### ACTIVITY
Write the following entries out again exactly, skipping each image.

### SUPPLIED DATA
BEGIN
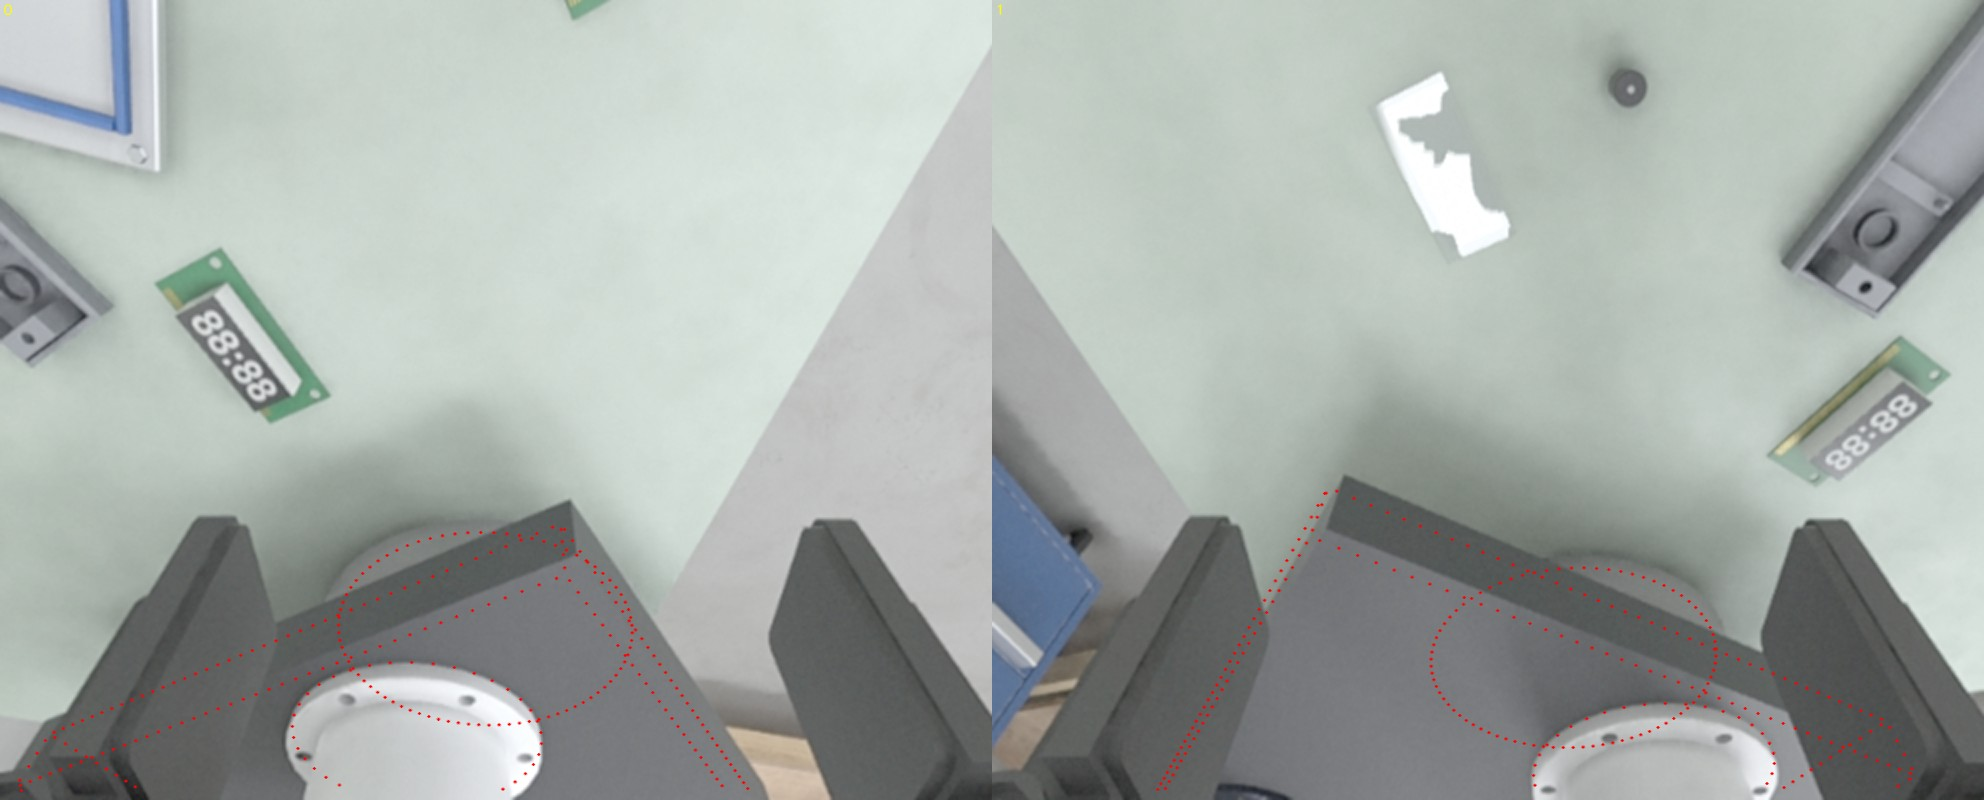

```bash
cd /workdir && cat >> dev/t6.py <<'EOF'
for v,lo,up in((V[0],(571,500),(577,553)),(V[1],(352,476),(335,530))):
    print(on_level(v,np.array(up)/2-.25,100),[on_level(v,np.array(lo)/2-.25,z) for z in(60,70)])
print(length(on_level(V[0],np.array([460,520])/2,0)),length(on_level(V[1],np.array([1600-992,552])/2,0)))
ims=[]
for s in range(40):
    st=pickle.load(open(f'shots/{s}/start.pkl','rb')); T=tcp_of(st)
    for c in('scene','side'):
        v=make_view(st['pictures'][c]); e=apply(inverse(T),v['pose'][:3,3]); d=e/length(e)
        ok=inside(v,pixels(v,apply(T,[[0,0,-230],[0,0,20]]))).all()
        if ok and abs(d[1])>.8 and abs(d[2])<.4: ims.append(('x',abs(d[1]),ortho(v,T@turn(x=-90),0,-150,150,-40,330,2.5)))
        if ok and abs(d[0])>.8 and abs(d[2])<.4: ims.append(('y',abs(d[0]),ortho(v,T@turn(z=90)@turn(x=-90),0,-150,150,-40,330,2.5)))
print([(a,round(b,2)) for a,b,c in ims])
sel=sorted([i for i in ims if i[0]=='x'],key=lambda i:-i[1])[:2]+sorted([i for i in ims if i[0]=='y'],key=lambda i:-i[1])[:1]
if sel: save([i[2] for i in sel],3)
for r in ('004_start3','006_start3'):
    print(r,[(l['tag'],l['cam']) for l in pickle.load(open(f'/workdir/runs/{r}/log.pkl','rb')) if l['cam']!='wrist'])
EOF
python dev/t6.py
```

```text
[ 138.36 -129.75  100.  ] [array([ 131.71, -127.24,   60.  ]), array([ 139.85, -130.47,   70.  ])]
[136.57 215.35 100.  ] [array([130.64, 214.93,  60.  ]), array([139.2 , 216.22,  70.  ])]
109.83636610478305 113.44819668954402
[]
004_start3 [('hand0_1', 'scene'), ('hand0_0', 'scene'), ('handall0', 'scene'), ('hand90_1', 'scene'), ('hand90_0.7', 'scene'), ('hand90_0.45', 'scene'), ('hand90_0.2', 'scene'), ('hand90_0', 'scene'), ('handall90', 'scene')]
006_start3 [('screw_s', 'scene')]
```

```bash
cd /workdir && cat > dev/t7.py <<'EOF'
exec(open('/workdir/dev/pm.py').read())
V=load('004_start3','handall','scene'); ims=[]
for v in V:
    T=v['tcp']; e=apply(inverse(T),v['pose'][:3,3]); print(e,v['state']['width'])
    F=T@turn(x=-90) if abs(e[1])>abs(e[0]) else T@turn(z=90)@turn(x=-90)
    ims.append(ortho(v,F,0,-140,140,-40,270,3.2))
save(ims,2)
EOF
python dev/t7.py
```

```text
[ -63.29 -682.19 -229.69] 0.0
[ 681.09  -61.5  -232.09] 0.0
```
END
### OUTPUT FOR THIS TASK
```bash
cd /workdir && cat >> dev/t6.py <<'EOF'
for v,lo,up in((V[0],(571,500),(577,553)),(V[1],(352,476),(335,530))):
    print(on_level(v,np.array(up)/2-.25,100),[on_level(v,np.array(lo)/2-.25,z) for z in(60,70)])
print(length(on_level(V[0],np.array([460,520])/2,0)),length(on_level(V[1],np.array([1600-992,552])/2,0)))
ims=[]
for s in range(40):
    st=pickle.load(open(f'shots/{s}/start.pkl','rb')); T=tcp_of(st)
    for c in('scene','side'):
        v=make_view(st['pictures'][c]); e=apply(inverse(T),v['pose'][:3,3]); d=e/length(e)
        ok=inside(v,pixels(v,apply(T,[[0,0,-230],[0,0,20]]))).all()
        if ok and abs(d[1])>.8 and abs(d[2])<.4: ims.append(('x',abs(d[1]),ortho(v,T@turn(x=-90),0,-150,150,-40,330,2.5)))
        if ok and abs(d[0])>.8 and abs(d[2])<.4: ims.append(('y',abs(d[0]),ortho(v,T@turn(z=90)@turn(x=-90),0,-150,150,-40,330,2.5)))
print([(a,round(b,2)) for a,b,c in ims])
sel=sorted([i for i in ims if i[0]=='x'],key=lambda i:-i[1])[:2]+sorted([i for i in ims if i[0]=='y'],key=lambda i:-i[1])[:1]
if sel: save([i[2] for i in sel],3)
for r in ('004_start3','006_start3'):
    print(r,[(l['tag'],l['cam']) for l in pickle.load(open(f'/workdir/runs/{r}/log.pkl','rb')) if l['cam']!='wrist'])
EOF
python dev/t6.py
```

```text
[ 138.36 -129.75  100.  ] [array([ 131.71, -127.24,   60.  ]), array([ 139.85, -130.47,   70.  ])]
[136.57 215.35 100.  ] [array([130.64, 214.93,  60.  ]), array([139.2 , 216.22,  70.  ])]
109.83636610478305 113.44819668954402
[]
004_start3 [('hand0_1', 'scene'), ('hand0_0', 'scene'), ('handall0', 'scene'), ('hand90_1', 'scene'), ('hand90_0.7', 'scene'), ('hand90_0.45', 'scene'), ('hand90_0.2', 'scene'), ('hand90_0', 'scene'), ('handall90', 'scene')]
006_start3 [('screw_s', 'scene')]
```

```bash
cd /workdir && cat > dev/t7.py <<'EOF'
exec(open('/workdir/dev/pm.py').read())
V=load('004_start3','handall','scene'); ims=[]
for v in V:
    T=v['tcp']; e=apply(inverse(T),v['pose'][:3,3]); print(e,v['state']['width'])
    F=T@turn(x=-90) if abs(e[1])>abs(e[0]) else T@turn(z=90)@turn(x=-90)
    ims.append(ortho(v,F,0,-140,140,-40,270,3.2))
save(ims,2)
EOF
python dev/t7.py
```

```text
[ -63.29 -682.19 -229.69] 0.0
[ 681.09  -61.5  -232.09] 0.0
```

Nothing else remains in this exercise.